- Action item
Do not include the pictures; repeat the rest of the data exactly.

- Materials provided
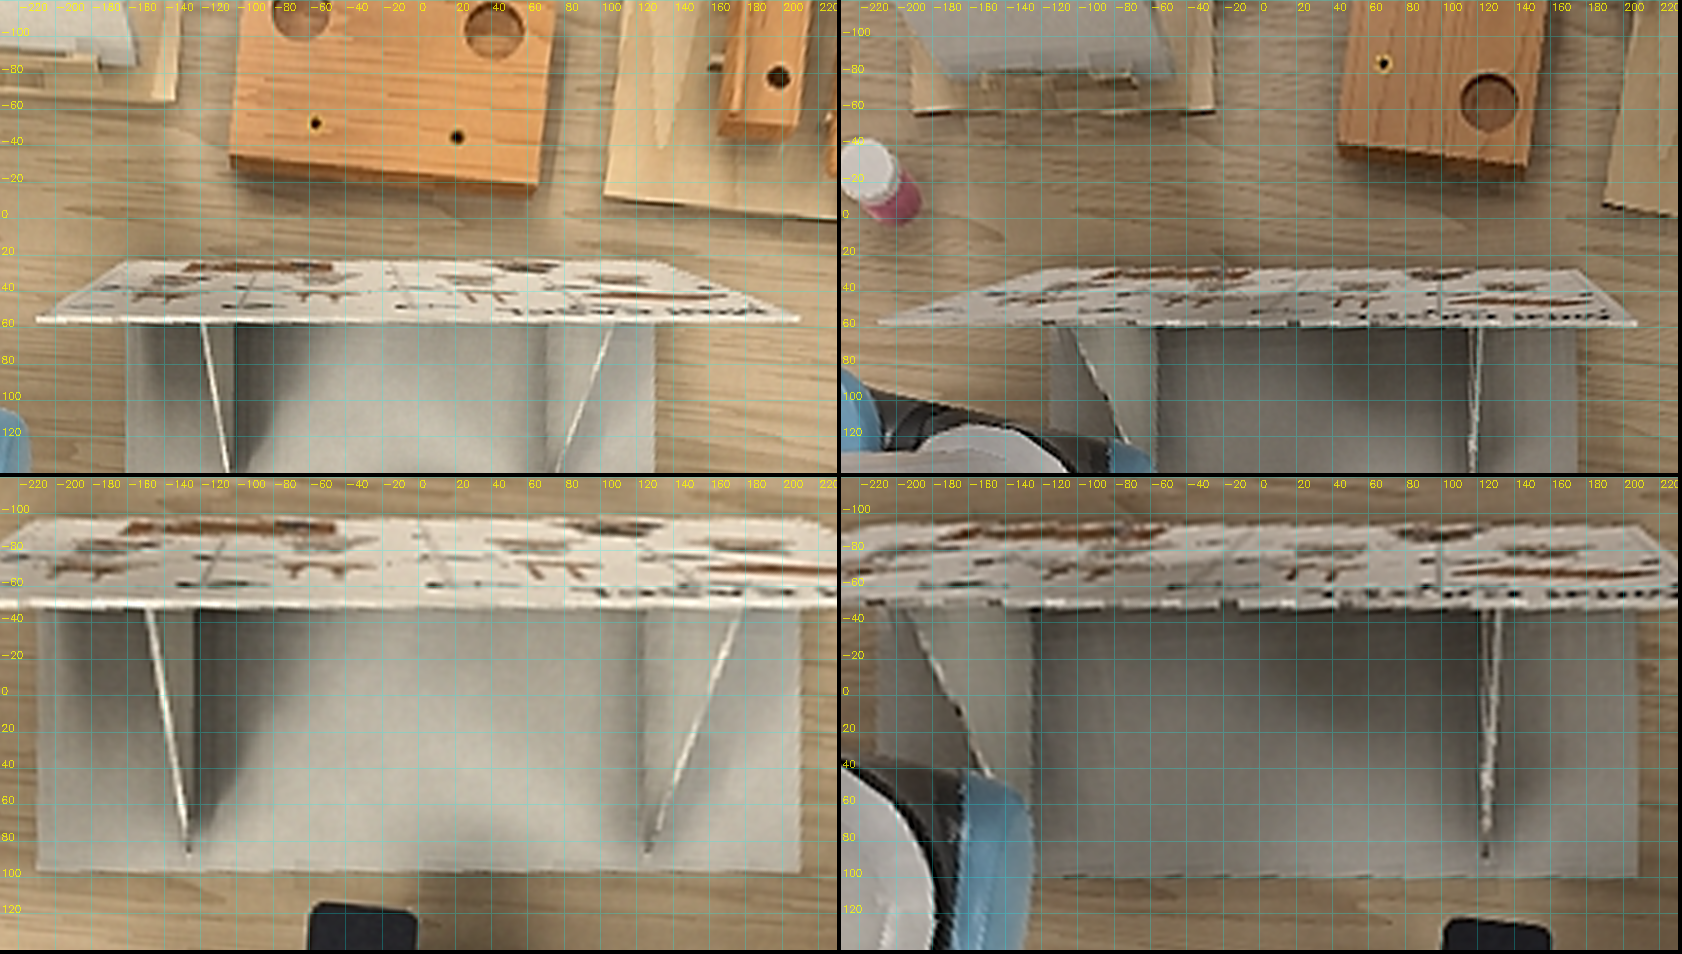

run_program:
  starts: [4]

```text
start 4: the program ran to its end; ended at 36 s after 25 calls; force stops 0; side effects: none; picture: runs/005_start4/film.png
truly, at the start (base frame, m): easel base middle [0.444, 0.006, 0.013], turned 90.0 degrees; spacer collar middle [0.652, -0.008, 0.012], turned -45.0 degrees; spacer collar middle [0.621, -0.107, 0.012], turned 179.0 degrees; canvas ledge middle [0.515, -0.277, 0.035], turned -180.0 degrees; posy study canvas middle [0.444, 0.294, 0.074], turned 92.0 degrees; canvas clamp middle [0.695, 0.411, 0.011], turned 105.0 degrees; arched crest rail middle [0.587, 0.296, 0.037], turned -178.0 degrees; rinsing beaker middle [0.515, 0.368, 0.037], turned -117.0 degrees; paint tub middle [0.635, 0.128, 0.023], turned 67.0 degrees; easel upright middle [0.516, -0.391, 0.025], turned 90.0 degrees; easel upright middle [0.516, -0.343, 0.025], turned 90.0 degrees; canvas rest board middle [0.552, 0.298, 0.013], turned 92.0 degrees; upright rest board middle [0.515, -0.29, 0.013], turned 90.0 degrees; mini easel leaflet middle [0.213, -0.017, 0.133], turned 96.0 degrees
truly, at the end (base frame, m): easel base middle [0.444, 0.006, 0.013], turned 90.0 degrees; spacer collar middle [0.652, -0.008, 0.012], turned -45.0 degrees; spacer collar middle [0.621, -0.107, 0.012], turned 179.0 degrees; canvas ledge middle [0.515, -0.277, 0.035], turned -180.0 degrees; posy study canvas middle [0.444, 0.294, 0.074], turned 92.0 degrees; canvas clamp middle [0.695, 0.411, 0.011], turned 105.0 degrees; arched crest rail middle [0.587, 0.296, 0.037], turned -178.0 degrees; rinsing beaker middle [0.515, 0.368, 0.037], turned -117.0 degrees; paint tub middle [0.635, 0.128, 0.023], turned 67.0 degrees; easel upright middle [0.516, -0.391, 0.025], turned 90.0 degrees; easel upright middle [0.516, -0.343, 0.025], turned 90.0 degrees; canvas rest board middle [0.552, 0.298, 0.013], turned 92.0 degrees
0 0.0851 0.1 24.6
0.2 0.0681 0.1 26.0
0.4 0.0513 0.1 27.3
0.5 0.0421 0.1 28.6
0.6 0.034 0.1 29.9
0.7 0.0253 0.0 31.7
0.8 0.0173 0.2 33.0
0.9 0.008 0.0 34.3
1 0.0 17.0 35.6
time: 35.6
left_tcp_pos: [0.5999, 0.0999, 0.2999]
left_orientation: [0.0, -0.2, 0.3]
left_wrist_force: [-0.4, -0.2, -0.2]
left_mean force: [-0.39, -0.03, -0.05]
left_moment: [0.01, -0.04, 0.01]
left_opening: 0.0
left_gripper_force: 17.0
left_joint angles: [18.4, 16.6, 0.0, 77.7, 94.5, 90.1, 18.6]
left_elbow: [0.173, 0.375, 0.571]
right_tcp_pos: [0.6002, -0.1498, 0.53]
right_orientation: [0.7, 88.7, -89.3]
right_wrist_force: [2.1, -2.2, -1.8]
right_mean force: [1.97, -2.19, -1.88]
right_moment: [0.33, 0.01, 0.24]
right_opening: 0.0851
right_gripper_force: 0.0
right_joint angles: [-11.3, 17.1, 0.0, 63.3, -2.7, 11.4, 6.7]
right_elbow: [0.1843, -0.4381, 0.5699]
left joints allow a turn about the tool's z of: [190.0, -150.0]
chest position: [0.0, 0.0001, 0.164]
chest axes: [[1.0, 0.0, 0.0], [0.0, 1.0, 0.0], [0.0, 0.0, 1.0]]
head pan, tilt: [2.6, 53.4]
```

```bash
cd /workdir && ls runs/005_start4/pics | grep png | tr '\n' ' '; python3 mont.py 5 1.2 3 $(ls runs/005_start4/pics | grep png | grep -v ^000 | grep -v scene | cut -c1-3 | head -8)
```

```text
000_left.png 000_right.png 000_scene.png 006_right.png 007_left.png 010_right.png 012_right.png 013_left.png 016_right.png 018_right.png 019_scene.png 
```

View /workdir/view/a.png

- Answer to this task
run_program:
  starts: [4]

```text
start 4: the program ran to its end; ended at 36 s after 25 calls; force stops 0; side effects: none; picture: runs/005_start4/film.png
truly, at the start (base frame, m): easel base middle [0.444, 0.006, 0.013], turned 90.0 degrees; spacer collar middle [0.652, -0.008, 0.012], turned -45.0 degrees; spacer collar middle [0.621, -0.107, 0.012], turned 179.0 degrees; canvas ledge middle [0.515, -0.277, 0.035], turned -180.0 degrees; posy study canvas middle [0.444, 0.294, 0.074], turned 92.0 degrees; canvas clamp middle [0.695, 0.411, 0.011], turned 105.0 degrees; arched crest rail middle [0.587, 0.296, 0.037], turned -178.0 degrees; rinsing beaker middle [0.515, 0.368, 0.037], turned -117.0 degrees; paint tub middle [0.635, 0.128, 0.023], turned 67.0 degrees; easel upright middle [0.516, -0.391, 0.025], turned 90.0 degrees; easel upright middle [0.516, -0.343, 0.025], turned 90.0 degrees; canvas rest board middle [0.552, 0.298, 0.013], turned 92.0 degrees; upright rest board middle [0.515, -0.29, 0.013], turned 90.0 degrees; mini easel leaflet middle [0.213, -0.017, 0.133], turned 96.0 degrees
truly, at the end (base frame, m): easel base middle [0.444, 0.006, 0.013], turned 90.0 degrees; spacer collar middle [0.652, -0.008, 0.012], turned -45.0 degrees; spacer collar middle [0.621, -0.107, 0.012], turned 179.0 degrees; canvas ledge middle [0.515, -0.277, 0.035], turned -180.0 degrees; posy study canvas middle [0.444, 0.294, 0.074], turned 92.0 degrees; canvas clamp middle [0.695, 0.411, 0.011], turned 105.0 degrees; arched crest rail middle [0.587, 0.296, 0.037], turned -178.0 degrees; rinsing beaker middle [0.515, 0.368, 0.037], turned -117.0 degrees; paint tub middle [0.635, 0.128, 0.023], turned 67.0 degrees; easel upright middle [0.516, -0.391, 0.025], turned 90.0 degrees; easel upright middle [0.516, -0.343, 0.025], turned 90.0 degrees; canvas rest board middle [0.552, 0.298, 0.013], turned 92.0 degrees
0 0.0851 0.1 24.6
0.2 0.0681 0.1 26.0
0.4 0.0513 0.1 27.3
0.5 0.0421 0.1 28.6
0.6 0.034 0.1 29.9
0.7 0.0253 0.0 31.7
0.8 0.0173 0.2 33.0
0.9 0.008 0.0 34.3
1 0.0 17.0 35.6
time: 35.6
left_tcp_pos: [0.5999, 0.0999, 0.2999]
left_orientation: [0.0, -0.2, 0.3]
left_wrist_force: [-0.4, -0.2, -0.2]
left_mean force: [-0.39, -0.03, -0.05]
left_moment: [0.01, -0.04, 0.01]
left_opening: 0.0
left_gripper_force: 17.0
left_joint angles: [18.4, 16.6, 0.0, 77.7, 94.5, 90.1, 18.6]
left_elbow: [0.173, 0.375, 0.571]
right_tcp_pos: [0.6002, -0.1498, 0.53]
right_orientation: [0.7, 88.7, -89.3]
right_wrist_force: [2.1, -2.2, -1.8]
right_mean force: [1.97, -2.19, -1.88]
right_moment: [0.33, 0.01, 0.24]
right_opening: 0.0851
right_gripper_force: 0.0
right_joint angles: [-11.3, 17.1, 0.0, 63.3, -2.7, 11.4, 6.7]
right_elbow: [0.1843, -0.4381, 0.5699]
left joints allow a turn about the tool's z of: [190.0, -150.0]
chest position: [0.0, 0.0001, 0.164]
chest axes: [[1.0, 0.0, 0.0], [0.0, 1.0, 0.0], [0.0, 0.0, 1.0]]
head pan, tilt: [2.6, 53.4]
```

```bash
cd /workdir && ls runs/005_start4/pics | grep png | tr '\n' ' '; python3 mont.py 5 1.2 3 $(ls runs/005_start4/pics | grep png | grep -v ^000 | grep -v scene | cut -c1-3 | head -8)
```

```text
000_left.png 000_right.png 000_scene.png 006_right.png 007_left.png 010_right.png 012_right.png 013_left.png 016_right.png 018_right.png 019_scene.png 
```

View /workdir/view/a.png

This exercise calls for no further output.